4 Summary and conclusions

With a Yang–Mills field stratified shear flow initial state and a high resolution (\(3+1\))D particle-in-cell relativistic (PICR) hydrodynamic model, we calculate the \(\varLambda \) polarization for Au + Au collisions at RHIC energy of \(\sqrt{S_{NN}}=200\) GeV. The transverse momentum distribution of global polarization shows a magnitude increasing from in-plane to out-of-plane, contradicting to the experimental data. However, the longitudinal polarization in our model shows correct signature of the experimentally observed quadrupole structure on transverse momentum plane. Besides, the peak value of the longitudinal polarization at \(p_t =1.4\) GeV is similar to the global polarization, which is in good agreement with the experimental data.
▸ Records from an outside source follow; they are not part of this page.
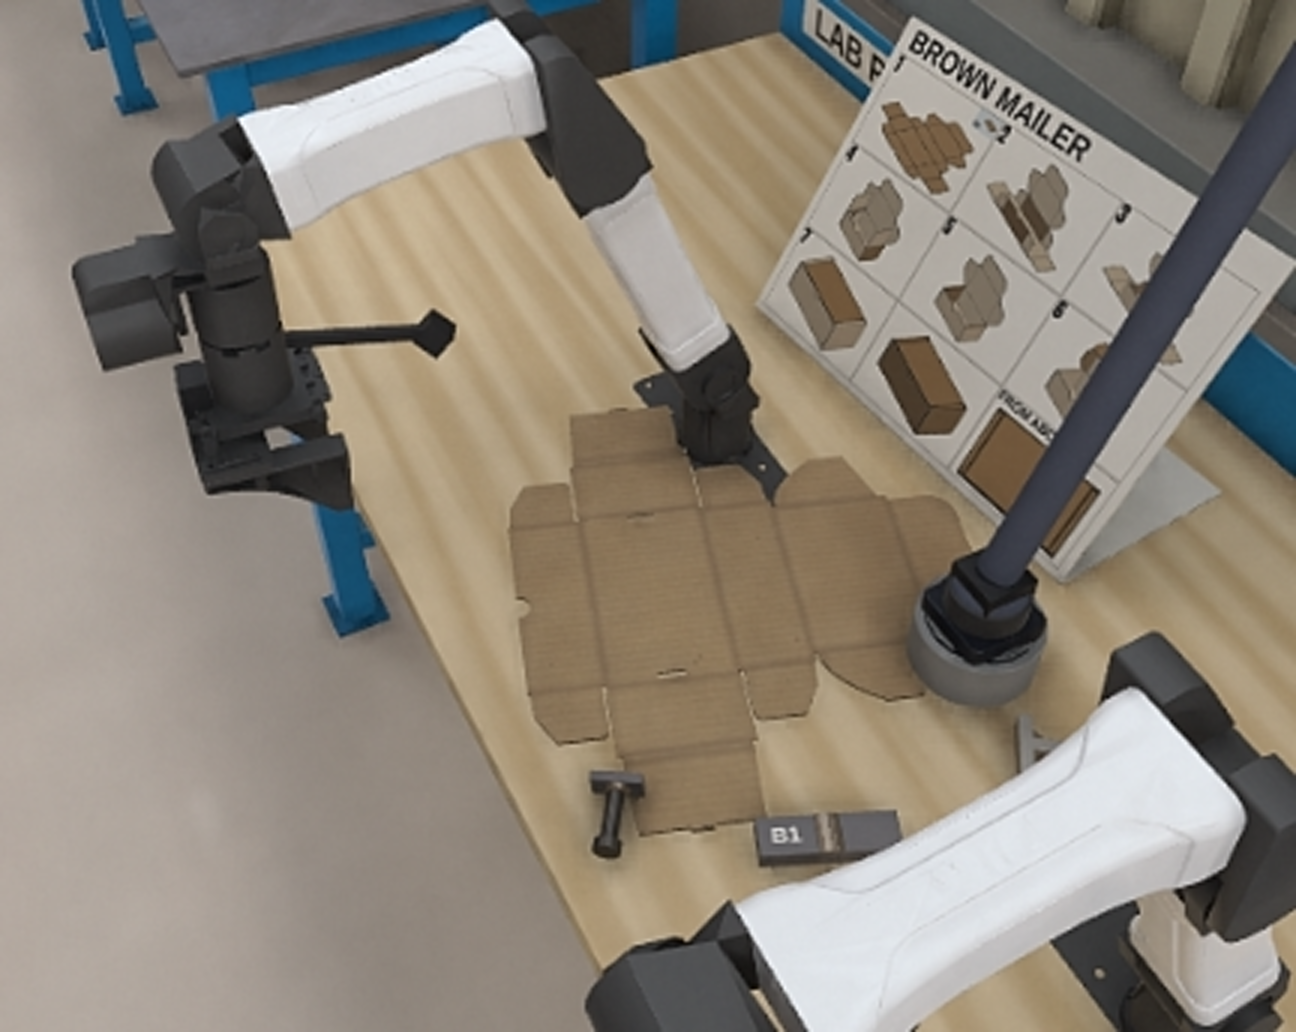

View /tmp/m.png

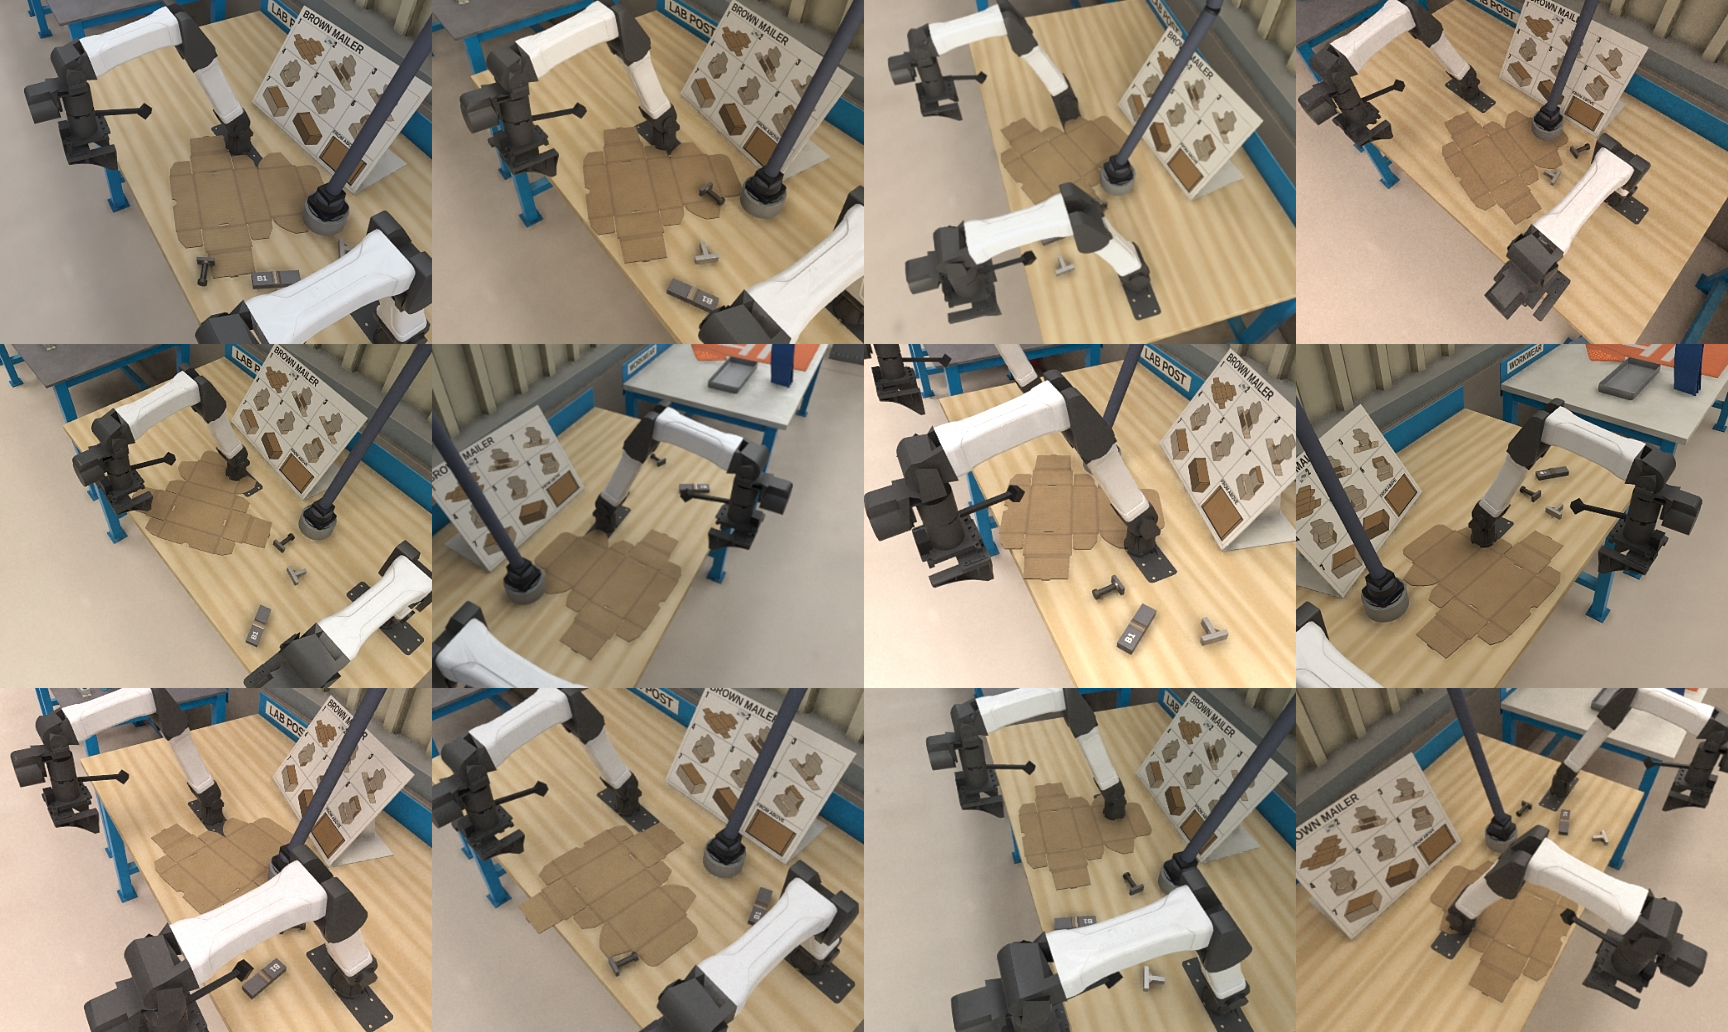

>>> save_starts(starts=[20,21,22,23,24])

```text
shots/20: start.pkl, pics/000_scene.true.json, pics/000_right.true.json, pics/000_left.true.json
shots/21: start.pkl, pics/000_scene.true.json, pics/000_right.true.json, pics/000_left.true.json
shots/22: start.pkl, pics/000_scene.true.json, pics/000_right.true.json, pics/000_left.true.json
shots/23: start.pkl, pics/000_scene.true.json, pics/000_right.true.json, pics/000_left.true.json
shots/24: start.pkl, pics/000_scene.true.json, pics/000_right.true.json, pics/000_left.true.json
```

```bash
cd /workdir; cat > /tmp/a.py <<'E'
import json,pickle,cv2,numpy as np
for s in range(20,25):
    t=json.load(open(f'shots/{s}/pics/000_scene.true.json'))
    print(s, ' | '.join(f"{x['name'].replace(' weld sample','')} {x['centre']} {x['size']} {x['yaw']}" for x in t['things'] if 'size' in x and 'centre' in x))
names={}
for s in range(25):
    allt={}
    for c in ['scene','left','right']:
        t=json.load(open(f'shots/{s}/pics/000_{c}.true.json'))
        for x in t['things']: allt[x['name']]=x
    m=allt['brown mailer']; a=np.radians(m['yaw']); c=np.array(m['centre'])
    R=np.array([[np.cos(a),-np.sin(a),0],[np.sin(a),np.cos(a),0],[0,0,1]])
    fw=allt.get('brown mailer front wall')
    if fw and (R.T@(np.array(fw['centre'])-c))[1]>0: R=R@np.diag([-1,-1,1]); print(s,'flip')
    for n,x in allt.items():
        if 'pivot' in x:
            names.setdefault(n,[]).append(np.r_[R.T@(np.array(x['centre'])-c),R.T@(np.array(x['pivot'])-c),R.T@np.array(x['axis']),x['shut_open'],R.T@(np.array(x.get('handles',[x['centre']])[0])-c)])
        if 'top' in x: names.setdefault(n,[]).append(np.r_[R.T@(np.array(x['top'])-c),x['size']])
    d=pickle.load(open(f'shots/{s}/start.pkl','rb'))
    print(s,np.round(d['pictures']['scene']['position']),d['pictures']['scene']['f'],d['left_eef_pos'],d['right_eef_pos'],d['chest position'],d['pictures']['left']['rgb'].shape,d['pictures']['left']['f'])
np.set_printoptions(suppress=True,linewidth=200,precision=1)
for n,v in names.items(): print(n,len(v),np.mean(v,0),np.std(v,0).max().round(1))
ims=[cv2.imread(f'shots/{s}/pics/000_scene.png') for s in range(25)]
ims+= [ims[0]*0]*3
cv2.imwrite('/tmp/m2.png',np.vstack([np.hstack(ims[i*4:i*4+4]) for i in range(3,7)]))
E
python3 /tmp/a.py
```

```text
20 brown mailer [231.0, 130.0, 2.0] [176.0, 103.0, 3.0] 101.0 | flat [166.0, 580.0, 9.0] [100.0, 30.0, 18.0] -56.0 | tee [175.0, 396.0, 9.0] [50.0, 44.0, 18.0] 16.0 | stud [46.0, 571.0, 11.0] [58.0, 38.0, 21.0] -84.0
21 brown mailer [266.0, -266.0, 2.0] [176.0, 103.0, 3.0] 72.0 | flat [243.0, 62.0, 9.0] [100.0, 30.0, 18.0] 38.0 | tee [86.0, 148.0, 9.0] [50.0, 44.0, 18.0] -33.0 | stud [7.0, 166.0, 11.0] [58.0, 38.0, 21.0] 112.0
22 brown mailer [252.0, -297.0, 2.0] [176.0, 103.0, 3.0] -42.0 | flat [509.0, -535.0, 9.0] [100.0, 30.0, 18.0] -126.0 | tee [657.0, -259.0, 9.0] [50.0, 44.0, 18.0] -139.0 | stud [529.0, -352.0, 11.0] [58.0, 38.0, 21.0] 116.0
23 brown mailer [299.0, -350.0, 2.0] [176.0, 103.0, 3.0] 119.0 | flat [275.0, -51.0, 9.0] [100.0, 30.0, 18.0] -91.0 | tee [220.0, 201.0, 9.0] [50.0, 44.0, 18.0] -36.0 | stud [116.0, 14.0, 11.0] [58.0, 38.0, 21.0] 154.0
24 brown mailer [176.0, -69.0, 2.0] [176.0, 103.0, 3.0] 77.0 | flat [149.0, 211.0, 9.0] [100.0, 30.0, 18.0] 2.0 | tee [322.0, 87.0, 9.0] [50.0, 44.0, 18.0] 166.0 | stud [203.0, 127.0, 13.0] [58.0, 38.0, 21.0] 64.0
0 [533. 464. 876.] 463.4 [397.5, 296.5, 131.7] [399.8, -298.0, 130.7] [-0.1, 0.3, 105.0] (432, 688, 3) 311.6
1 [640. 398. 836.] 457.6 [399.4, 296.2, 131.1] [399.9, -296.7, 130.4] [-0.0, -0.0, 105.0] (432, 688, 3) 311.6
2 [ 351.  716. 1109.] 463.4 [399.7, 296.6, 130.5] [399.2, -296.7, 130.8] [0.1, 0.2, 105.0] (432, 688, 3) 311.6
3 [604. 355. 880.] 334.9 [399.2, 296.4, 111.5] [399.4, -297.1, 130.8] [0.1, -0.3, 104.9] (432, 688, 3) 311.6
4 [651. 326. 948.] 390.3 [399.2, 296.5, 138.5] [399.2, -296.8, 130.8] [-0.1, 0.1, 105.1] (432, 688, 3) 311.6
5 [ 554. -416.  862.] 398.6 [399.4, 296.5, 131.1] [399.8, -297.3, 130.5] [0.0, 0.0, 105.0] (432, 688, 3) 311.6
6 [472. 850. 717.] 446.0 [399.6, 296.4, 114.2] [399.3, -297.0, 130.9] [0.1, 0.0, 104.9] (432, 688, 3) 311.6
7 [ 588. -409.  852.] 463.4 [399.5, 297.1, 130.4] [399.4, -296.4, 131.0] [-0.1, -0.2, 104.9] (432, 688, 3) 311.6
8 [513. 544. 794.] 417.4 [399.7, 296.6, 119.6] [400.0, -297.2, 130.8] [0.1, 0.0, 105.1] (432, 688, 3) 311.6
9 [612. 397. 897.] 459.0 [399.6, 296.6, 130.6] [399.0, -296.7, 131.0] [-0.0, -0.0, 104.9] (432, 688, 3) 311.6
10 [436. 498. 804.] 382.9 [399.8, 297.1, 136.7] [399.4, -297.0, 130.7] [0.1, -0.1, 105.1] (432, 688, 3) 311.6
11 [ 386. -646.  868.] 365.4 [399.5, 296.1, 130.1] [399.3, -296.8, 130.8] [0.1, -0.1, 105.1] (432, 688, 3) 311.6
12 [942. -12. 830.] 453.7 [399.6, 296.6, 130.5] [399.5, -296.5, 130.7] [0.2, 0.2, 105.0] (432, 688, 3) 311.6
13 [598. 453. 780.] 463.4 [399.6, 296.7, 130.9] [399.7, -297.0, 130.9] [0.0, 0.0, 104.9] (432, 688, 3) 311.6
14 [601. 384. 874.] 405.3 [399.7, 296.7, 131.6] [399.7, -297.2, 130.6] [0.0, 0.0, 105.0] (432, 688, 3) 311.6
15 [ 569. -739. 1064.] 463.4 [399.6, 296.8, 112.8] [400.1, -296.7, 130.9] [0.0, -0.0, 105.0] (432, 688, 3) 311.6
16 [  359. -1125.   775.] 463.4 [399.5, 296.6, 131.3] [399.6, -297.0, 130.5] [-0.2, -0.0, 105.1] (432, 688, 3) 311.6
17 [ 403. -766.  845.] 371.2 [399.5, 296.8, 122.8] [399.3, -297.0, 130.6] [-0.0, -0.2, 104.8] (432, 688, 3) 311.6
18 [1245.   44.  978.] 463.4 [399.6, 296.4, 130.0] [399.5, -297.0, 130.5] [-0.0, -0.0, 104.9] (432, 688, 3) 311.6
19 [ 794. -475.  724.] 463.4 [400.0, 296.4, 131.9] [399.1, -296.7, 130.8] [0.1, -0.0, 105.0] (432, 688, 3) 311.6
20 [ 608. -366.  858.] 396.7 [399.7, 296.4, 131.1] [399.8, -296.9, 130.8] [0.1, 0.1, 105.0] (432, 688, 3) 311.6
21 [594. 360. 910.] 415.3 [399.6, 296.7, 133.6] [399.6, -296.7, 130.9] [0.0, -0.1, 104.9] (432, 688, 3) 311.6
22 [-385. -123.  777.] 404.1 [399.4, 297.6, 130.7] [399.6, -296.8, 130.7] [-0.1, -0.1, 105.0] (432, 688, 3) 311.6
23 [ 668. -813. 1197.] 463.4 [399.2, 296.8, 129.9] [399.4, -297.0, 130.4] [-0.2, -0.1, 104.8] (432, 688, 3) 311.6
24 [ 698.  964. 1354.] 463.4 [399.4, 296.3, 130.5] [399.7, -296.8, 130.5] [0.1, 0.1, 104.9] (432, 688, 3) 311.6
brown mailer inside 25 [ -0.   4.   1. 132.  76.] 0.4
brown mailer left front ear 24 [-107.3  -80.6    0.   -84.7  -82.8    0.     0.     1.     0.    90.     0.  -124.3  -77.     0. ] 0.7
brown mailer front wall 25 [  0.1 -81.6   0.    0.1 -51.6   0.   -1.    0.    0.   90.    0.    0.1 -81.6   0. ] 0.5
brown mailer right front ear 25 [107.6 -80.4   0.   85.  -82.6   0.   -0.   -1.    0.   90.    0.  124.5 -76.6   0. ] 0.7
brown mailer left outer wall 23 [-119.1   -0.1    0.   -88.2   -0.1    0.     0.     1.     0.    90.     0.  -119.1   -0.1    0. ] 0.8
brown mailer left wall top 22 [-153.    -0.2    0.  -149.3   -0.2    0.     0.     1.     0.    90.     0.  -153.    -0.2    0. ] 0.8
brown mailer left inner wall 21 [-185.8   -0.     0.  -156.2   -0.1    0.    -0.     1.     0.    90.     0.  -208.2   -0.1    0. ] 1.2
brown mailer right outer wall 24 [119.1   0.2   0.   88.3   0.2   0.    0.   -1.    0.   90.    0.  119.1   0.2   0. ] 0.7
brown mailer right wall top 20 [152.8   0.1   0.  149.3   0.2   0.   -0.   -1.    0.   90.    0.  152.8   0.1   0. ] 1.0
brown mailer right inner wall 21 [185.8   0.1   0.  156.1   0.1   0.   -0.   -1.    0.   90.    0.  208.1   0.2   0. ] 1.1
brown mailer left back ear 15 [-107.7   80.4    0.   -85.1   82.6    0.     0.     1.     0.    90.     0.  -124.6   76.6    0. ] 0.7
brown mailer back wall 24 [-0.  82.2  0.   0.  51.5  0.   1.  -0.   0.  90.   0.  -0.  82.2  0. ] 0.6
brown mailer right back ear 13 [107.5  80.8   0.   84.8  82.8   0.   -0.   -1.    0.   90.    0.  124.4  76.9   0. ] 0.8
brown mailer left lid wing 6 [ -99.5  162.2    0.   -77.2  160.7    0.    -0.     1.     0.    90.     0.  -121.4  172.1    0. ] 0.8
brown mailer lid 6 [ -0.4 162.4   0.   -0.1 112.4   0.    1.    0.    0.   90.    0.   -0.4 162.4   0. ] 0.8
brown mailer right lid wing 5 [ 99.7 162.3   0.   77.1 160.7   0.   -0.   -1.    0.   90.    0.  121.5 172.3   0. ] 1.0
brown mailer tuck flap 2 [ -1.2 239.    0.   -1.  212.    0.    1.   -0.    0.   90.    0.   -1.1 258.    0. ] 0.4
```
When delving into the two terms of the polarization vector, it is found that the second term arising from system’s expansion or the temporal component of the relativistic thermal vorticity, plays a crucial role to obtain our results, by changing the signature and magnitude of the first term which is induced by classic vorticity. Furthermore, we also plot the global polarization as a function of rapidity. Our results show no significant dependence on rapidity, which again conform with the experimental data, and again it is found that it is the second term that flattens the sharp peak of the first term induced by classical vorticity.

Data Availability Statement

This manuscript has associated data in a data repository. [Authors’ comment: The data used to support the findings of this study are available from the corresponding author upon request.]